The school's Master of Science degree programmes are distinguished by their focus on the Indo-Pacific, the professional practice of international affairs, strategic analysis and the cultivation of academic depth. In 2010, a Double Masters Programme with Warwick University was launched, with students required to spend the first year at Warwick and the second year at RSIS. A select Doctor of Philosophy programme caters to advanced students who are supervised by the senior faculty members with matching interests.

==Research==

Research at RSIS covers a wide spectrum of security and strategic issues, organised into four interlinking areas:

- Asia-Pacific Security
- Conflict and Non-traditional Security
- International Political Economy
- Country and Area Studies

RSIS shares its research findings with the strategic studies and defence policy communities through workshops, conferences, articles in refereed journals and frequent analyses of contemporary events through the RSIS Commentary series.

The S. Rajaratnam Professorship in Strategic Studies (named after Singapore's first foreign minister) brings distinguished scholars to participate in the work of the institute.

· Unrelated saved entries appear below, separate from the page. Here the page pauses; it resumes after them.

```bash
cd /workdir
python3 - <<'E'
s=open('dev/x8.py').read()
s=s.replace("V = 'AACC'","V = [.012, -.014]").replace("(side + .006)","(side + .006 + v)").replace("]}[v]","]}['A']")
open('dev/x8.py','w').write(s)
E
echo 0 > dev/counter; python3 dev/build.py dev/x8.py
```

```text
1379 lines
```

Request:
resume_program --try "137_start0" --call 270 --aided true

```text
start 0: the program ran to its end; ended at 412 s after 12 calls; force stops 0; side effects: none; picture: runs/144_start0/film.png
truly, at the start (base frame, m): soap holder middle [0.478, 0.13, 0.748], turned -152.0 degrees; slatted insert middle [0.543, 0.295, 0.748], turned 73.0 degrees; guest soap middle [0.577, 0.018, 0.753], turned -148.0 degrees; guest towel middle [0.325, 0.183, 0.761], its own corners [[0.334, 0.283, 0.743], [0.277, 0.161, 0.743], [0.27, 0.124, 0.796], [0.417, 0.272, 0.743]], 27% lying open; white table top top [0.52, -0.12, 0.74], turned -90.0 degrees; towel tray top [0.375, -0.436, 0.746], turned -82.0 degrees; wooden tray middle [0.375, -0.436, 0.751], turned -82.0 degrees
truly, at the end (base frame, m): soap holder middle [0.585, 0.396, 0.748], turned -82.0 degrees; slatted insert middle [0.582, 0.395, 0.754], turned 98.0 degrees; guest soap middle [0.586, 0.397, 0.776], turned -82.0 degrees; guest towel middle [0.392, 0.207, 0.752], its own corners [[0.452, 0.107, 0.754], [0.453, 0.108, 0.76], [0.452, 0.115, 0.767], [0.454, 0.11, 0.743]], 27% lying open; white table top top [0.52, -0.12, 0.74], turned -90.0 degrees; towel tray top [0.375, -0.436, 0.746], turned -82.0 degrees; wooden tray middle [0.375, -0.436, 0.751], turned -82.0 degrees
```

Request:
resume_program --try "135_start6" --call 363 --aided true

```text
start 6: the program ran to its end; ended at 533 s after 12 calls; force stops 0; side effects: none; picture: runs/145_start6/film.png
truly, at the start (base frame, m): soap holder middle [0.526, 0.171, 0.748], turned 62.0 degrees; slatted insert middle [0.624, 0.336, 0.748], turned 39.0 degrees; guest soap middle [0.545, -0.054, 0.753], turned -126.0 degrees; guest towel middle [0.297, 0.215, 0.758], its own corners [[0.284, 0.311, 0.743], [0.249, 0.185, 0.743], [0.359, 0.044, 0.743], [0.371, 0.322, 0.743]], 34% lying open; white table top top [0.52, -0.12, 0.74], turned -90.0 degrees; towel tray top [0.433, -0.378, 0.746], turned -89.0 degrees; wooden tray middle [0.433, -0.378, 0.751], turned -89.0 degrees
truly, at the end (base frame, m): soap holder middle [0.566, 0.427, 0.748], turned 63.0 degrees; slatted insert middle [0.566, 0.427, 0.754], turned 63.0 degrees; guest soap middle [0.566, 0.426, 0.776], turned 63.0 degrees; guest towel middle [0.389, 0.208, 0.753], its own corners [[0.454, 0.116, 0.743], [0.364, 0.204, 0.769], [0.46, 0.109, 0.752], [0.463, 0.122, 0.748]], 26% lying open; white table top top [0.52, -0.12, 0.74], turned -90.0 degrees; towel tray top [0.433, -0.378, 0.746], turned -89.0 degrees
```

Previous holders of the chairmanship include Professors Stephen Walt (Harvard University), Jack Snyder (Columbia University), Wang Jisi (Chinese Academy of Social Sciences), Alastair Iain Johnston (Harvard University) and John Mearsheimer (University of Chicago). A visiting research fellow Programme enables overseas scholars to carry out related research in the school.

==Teaching==

The RSIS Master of Science programme offers advanced education to professionals from both the private and public sectors in Singapore and overseas in four specializations: Strategic Studies, International Relations, International Political Economy, and Asian Studies. The school also offers double-degree programmes in collaboration with the University of Warwick and the Nanyang Business School at NTU.

The RSIS Doctoral programme was established in 2006 and awards the degree of Doctor of Philosophy for research in the areas of study of the institute.

In addition to these graduate programmes, the school teaches a variety of modules in courses conducted by the SAFTI Military Institute, the SAFWOS Leadership School, the Civil Defence Academy, and the Defence and Home Affairs Ministries.

==Networking==

RSIS convenes workshops, seminars and colloquia on aspects of international relations and security development that are of contemporary and historical significance. The school's activities include public lectures, the Colloquium on Strategic Trends in the 21st Century, the annual Asia Pacific Programme for Senior Military Officers (APPSMO), the Asia Pacific Programme for Senior National Security Officers (APPSNO), the biennial Asia Pacific Security Conference and the Singapore Global Dialogue.

RSIS staff regularly participate in Track II Security Dialogues and scholarly conferences in the Asia-Pacific. The school has participated in research projects funded by the Ford Foundation, the John D. and Catherine T. MacArthur Foundation and the Sasakawa Peace Foundation. It also serves as the secretariat for the Council for Security Cooperation in the Asia-Pacific (CSCAP), Singapore.

==Notable alumni==
Notable alumni of the school include Agus Yudhoyono and Edhie Baskoro Yudhoyono, sons of former Indonesian president Susilo Bambang Yudhoyono who currently serve as Indonesia's Coordinating Minister for Infrastructure and Regional Development and House of Representatives congressman, respectively; Loro Horta, son of former Timor Leste President José Ramos-Horta; Hekmat Karzai, cousin of former Afghan president Hamid Karzai; and Tito Karnavian, Indonesian Minister of Home Affairs.